Eso no es falta de interés. Es la vida pasando.
El blanco aparece en el peor momento
Después de semanas o meses, las historias se mezclan, los descubrimientos se borran y una pequeña confusión incómoda se vuelve más fácil de lo que parece. No porque la persona no importara, sino porque la memoria tiene demasiadas pestañas abiertas.

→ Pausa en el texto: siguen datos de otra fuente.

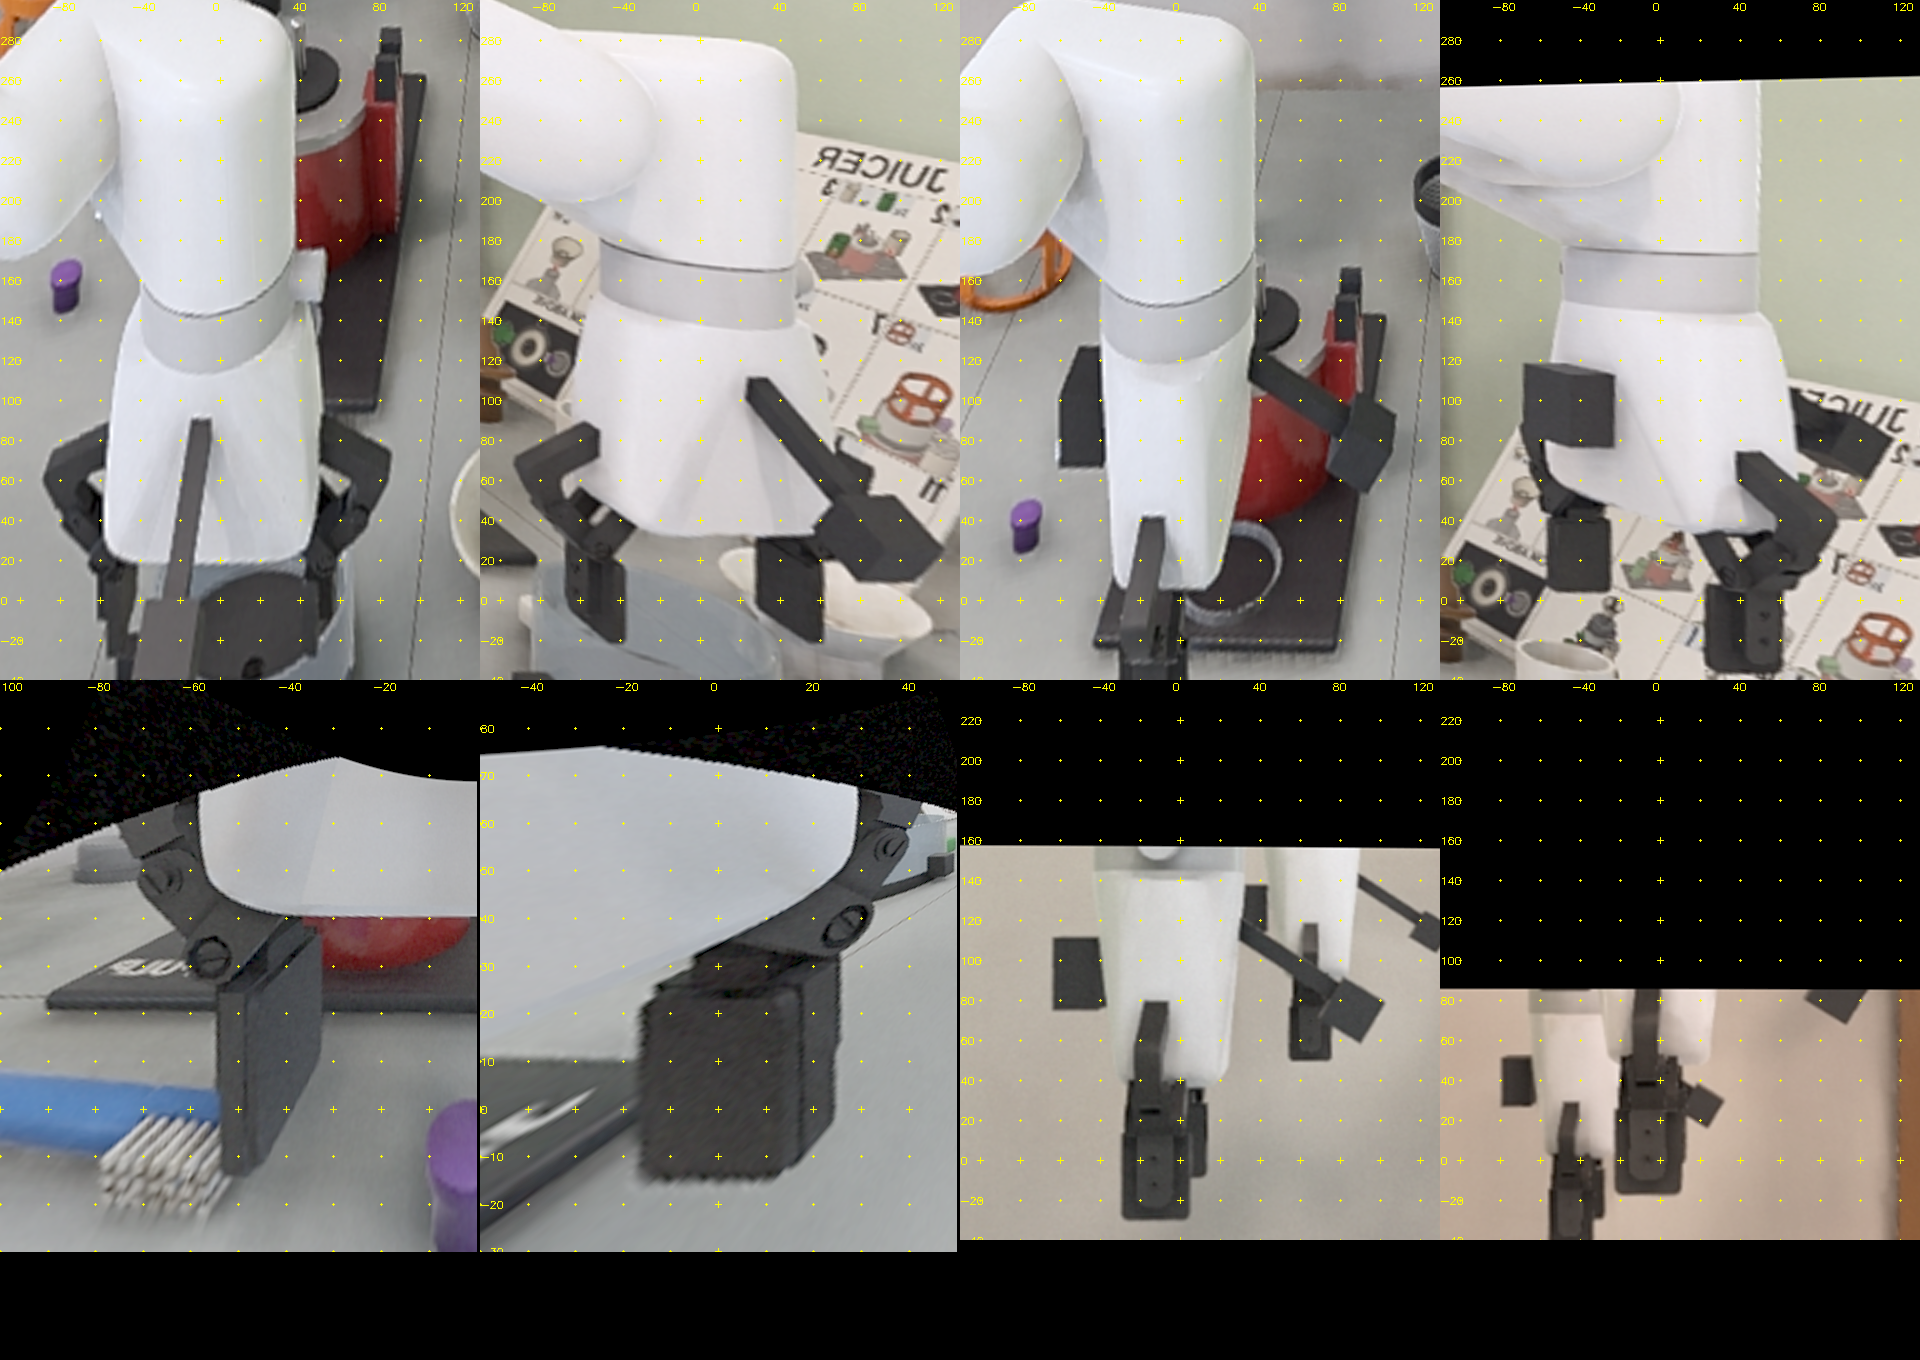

Koit existe para ese momento: antes de volver a ver a alguien, revisas lo que elegiste guardar y llegas con menos improvisación.
Qué puede valer la pena guardar
- El lugar del que hablaron.
- Preferencias, pronombres, fechas y señales importantes.
- Una nota rápida sobre algo que la persona contó.
- Un recordatorio para no olvidar un plan.
- Fotos o screenshots adjuntados por ti, cuando tenga sentido conservar ese registro.
Lo que Koit no hace
Koit no lee WhatsApp, mensajes ni conversaciones. Tampoco intenta descubrir cosas por su cuenta. La información viene de lo que registras, importas o adjuntas por decisión propia.
Los detalles pequeños cambian el clima
Recordar mejor no tiene que convertir las citas en una planilla. Puede ser apenas lo suficiente para evitar quedarte en blanco, retomar una conversación con más cuidado y mostrar que prestaste atención.